L’un de ces axes de recherche est la création de chimères entre les animaux et les humains, comme le projet dirigé par un autre Espagnol, Juan Carlos Ispisúa. Il a réussi à générer des embryons hybrides jusqu’à vingt jours de gestation. Ils furent ensuite détruits par raisons éthiques: Bien que le but ultime soit de créer dans le corps des animaux des organes humanisés valables pour les xénotransplantations, des limites morales limitent fortement ces essais. La Chine est également déterminée à ne pas répéter des scandales comme celui du biologiste He Jiankui, qui a modifié génétiquement plusieurs bébés sans autorisation.
« Nous ne travaillons pas sur l’injection de cellules humaines dans des embryons de singe. Nous nous concentrons exclusivement sur les chimères singe-singe », précise Esteban. Dans ce cas, ils ont été extraits cellules souches pluripotentes -qui peut être transformé en n’importe quelle autre partie du corps- blastocyste -embryon précoce- d’un macaque. Après les avoir cultivés et colorés avec la protéine fluorescente, ils les ont introduits dans le morula -un état de gestation encore plus précoce- d’un autre singe. L’embryon hybride résultant a été implanté dans une femelle, ainsi jusqu’à 200 fois. Seules seize grossesses ont été réalisées et un seul veau est né vivantsurvivant dix jours.
Ce petit pourtant était une chimère exceptionnelle. « Les pourcentages de contribution des cellules pluripotentes de donneurs de singe variaient d’un organe/tissu à l’autre », explique le chercheur, « mais étaient généralement très élevés ». Dans certains organes de votre corps, 90% de ses cellules appartenaient au donneur. Et c’est ce qui ouvre la porte à applications médicales, qui pourrait résoudre les anomalies fœtales anticipées par la génétique in utero. « Des cellules de singe pluripotentes modifiées pourraient être sélectionnées en culture et injectées à modéliser des maladies humaines dues à des troubles génétiques« .
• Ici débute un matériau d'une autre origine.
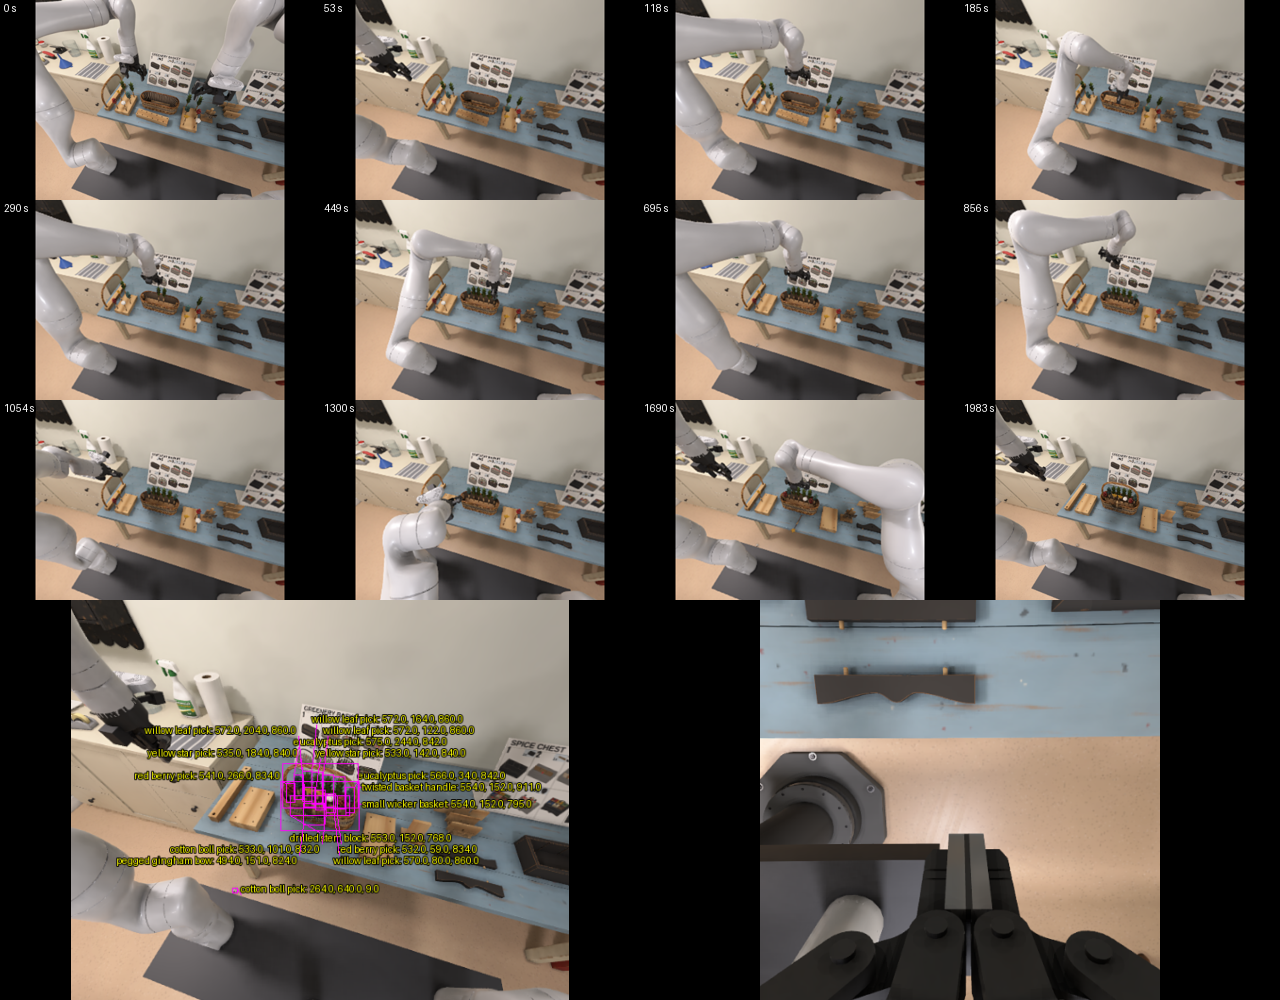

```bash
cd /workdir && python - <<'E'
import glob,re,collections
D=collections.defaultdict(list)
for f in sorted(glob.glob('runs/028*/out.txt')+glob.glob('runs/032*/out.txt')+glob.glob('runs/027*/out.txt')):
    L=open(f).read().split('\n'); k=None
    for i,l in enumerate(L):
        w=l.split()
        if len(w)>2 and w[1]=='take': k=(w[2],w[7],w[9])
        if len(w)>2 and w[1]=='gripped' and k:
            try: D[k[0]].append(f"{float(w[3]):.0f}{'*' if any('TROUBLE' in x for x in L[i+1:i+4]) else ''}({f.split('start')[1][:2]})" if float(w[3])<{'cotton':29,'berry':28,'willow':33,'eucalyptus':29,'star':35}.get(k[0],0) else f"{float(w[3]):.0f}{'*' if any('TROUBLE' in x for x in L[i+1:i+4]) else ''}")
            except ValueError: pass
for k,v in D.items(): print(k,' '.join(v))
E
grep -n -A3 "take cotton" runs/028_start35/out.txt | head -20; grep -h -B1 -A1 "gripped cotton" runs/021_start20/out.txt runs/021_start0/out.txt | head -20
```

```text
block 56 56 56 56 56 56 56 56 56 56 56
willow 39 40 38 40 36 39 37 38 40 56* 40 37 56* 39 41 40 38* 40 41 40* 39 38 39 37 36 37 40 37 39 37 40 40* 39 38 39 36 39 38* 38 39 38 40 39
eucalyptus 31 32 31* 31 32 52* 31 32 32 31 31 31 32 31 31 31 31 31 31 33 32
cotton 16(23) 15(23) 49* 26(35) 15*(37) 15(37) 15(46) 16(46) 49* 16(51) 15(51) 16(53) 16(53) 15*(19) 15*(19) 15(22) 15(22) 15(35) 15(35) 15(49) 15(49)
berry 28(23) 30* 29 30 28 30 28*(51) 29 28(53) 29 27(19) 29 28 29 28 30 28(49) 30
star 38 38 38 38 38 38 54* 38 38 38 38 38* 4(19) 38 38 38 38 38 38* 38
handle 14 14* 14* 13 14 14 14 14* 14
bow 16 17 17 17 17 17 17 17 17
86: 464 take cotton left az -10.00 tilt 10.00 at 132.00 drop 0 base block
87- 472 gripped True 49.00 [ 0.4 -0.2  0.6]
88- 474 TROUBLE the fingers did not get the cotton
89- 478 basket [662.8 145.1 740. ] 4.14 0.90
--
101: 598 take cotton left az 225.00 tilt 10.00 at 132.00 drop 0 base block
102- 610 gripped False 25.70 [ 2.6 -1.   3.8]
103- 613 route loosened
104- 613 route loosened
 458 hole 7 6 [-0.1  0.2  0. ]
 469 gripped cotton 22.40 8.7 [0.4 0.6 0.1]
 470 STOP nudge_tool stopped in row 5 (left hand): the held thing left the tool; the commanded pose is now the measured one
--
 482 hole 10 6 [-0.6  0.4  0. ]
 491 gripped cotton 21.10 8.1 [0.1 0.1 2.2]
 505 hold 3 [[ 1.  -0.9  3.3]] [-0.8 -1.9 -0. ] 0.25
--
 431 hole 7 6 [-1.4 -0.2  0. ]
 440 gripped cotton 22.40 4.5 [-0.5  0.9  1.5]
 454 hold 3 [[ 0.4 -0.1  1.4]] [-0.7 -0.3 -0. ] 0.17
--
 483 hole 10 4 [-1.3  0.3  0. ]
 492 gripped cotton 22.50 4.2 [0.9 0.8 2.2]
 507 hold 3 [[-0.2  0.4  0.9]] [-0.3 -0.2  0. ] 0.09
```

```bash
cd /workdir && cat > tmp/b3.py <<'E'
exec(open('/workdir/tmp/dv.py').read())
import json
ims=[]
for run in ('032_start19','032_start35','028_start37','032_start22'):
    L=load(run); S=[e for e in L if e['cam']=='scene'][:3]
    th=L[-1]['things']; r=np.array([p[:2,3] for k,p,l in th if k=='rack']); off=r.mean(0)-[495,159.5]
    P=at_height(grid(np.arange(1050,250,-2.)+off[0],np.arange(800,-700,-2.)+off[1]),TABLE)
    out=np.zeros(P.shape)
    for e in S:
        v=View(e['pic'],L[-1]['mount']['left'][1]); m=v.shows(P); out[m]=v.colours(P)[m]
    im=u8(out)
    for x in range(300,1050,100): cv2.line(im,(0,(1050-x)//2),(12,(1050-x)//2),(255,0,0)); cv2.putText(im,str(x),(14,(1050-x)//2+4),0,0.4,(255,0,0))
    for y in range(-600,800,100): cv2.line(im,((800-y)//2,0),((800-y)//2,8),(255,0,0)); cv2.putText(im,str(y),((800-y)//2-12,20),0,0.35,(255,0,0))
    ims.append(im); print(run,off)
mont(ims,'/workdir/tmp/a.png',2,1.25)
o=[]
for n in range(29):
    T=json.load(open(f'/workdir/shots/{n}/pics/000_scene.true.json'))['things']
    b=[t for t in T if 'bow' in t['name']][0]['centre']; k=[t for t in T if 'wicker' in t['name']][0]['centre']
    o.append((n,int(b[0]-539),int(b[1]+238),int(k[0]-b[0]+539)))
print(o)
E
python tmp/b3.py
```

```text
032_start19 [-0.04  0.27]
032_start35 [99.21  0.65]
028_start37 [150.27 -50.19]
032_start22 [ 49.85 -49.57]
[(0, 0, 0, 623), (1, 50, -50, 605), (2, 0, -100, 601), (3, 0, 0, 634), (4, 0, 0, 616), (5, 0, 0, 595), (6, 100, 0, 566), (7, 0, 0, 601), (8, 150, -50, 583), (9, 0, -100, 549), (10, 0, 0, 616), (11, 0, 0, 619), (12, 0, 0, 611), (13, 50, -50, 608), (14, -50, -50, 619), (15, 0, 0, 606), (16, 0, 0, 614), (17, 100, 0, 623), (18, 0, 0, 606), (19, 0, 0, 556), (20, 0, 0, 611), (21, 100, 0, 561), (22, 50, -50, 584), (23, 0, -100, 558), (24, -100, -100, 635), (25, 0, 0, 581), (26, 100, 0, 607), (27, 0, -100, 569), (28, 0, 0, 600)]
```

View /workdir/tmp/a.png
Et c’est pourquoi, en fin de compte, le succès de la chimérisation chez les primates est si pertinent, car il approfondit la connaissance de Comment fonctionnent les cellules souches pluripotentes dans le corps humain. « C’est vrai », confirme Esteban. « Puisque nous sommes également des primates, comprendre comment fonctionnent les cellules souches pluripotentes des singes peut aider à comprendre comment fonctionnent celles des humains. » La faible efficacité de la gestation et la courte survie de la chimère indiquent en revanche les facteurs à perfectionner. « Cela nécessitera probablement de modifier le conditions de culture de cellules pluripotentes pour les rendre plus semblables aux premières cellules embryonnaires », explique le chercheur.